Scientists at Harvard's Wyss Institute have been working on human "organs-on-a-chip" technology in order to pioneer new therapies and predict drug safety in the lab. Now a team at the institute has leveraged their technology to engineer a model of human intestinal inflammation and bacterial overgrowth in a human "gut-on-a-chip."
The Wyss Institute for Biologically Inspired Engineering launched in 2009 as a $125 million gift by Hansjörg Wyss to Harvard University--the largest single philanthropic donation in its history. The overarching goal of their human organs-on-a-chip project was to eventually replace animal models with a device to model human diseases.
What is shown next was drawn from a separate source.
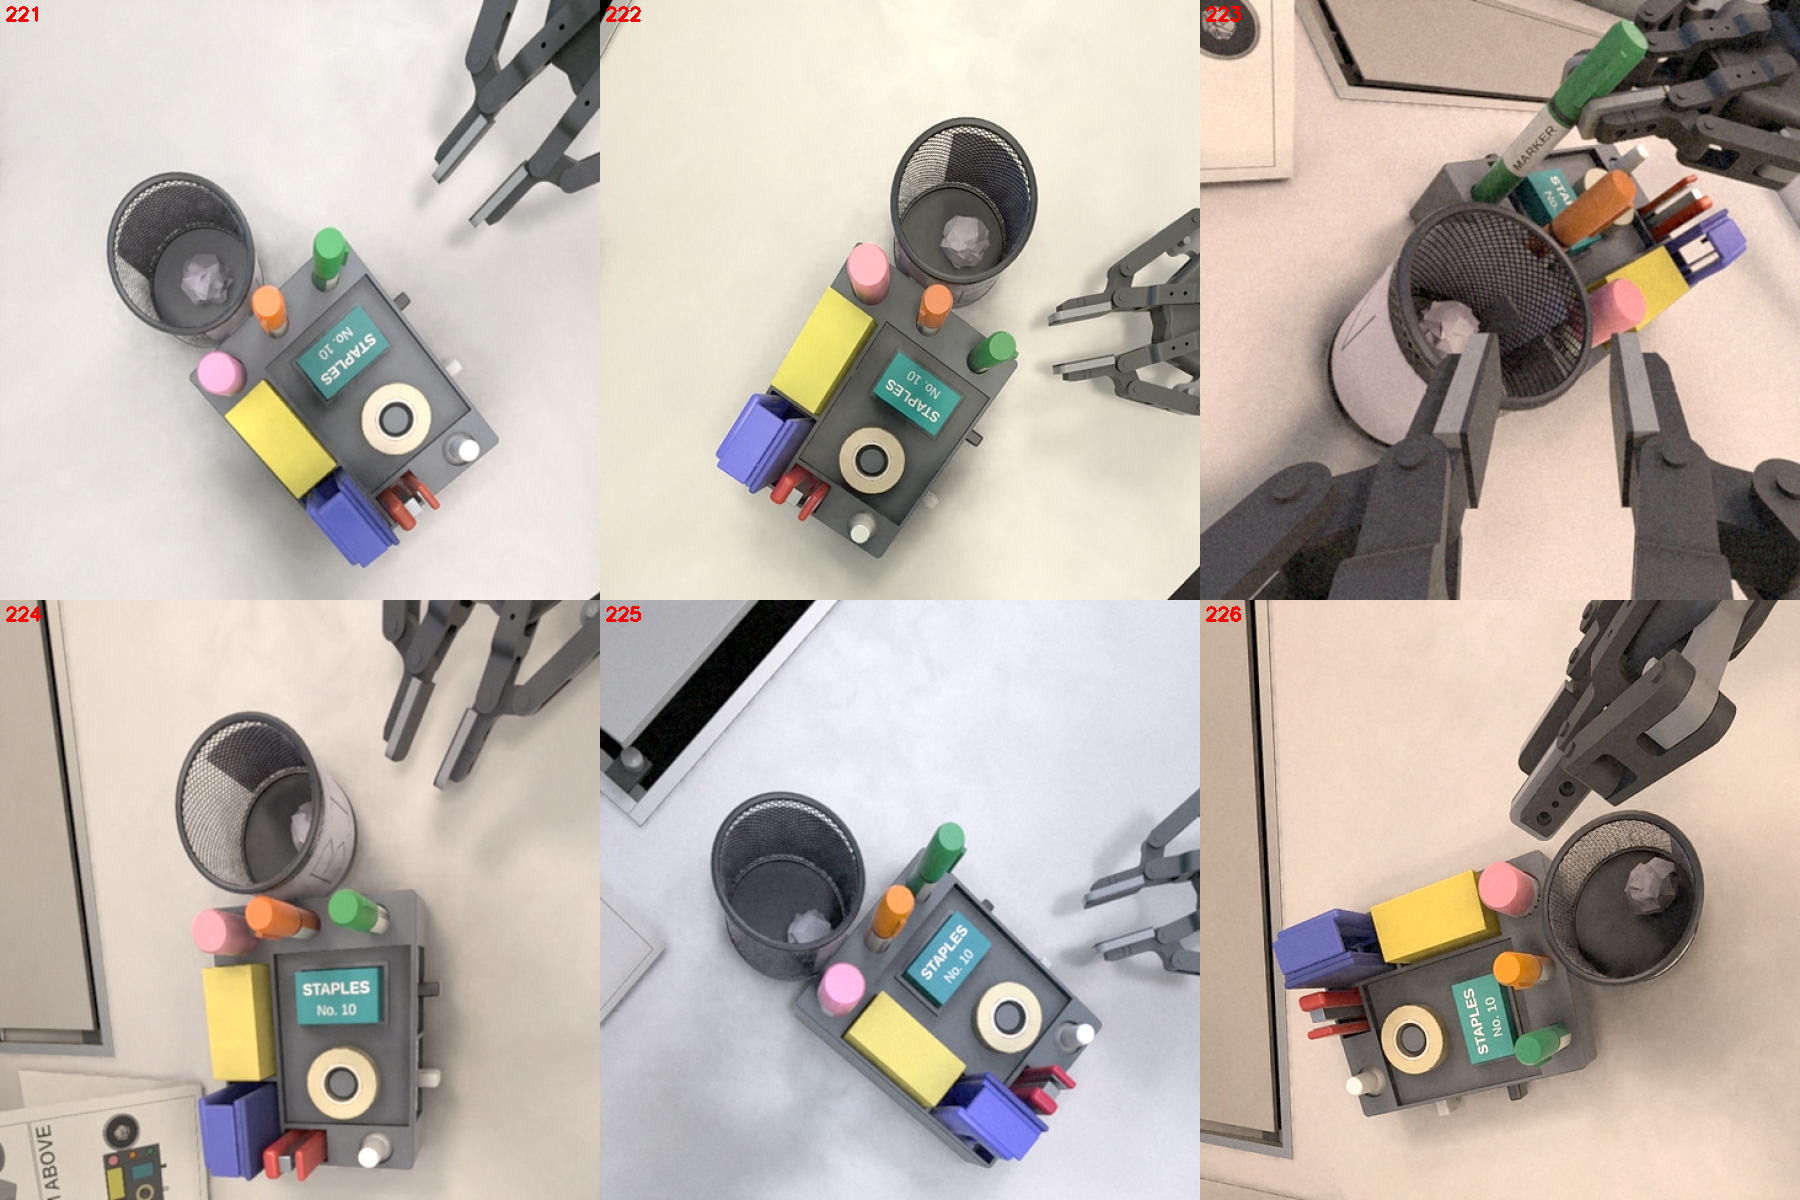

Inflammatory bowel disease (IBD) is caused and worsened by a combination of the gut's bacteria known as the microbiome, intestinal epithelial cells, immune cells and the gut's natural muscular movements. Until now, our knowledge of the disease and drug development has been lacking due to the difficulty in reproducing these contributing factors in the lab.
The team, led by the founding director of the Wyss Institute, Donald Ingber, and a faculty member, James Collins, published their work in the Proceedings of the National Academy of Sciences.
The human gut-on-a-chip was first developed at the institute in 2012 and comprises a clear flexible polymer the size of a computer USB stick. The device contains a hollow channel to mimic a tiny section of the gut, which the researchers say allows the physical structure, microenvironment and fluidic movements of the human gut to be recapitulated in the lab.
They report that intestinal cells and living microbes from a normal and diseased human gut can be co-cultured for up to two weeks, providing sufficient time to understand the pathology of IBD.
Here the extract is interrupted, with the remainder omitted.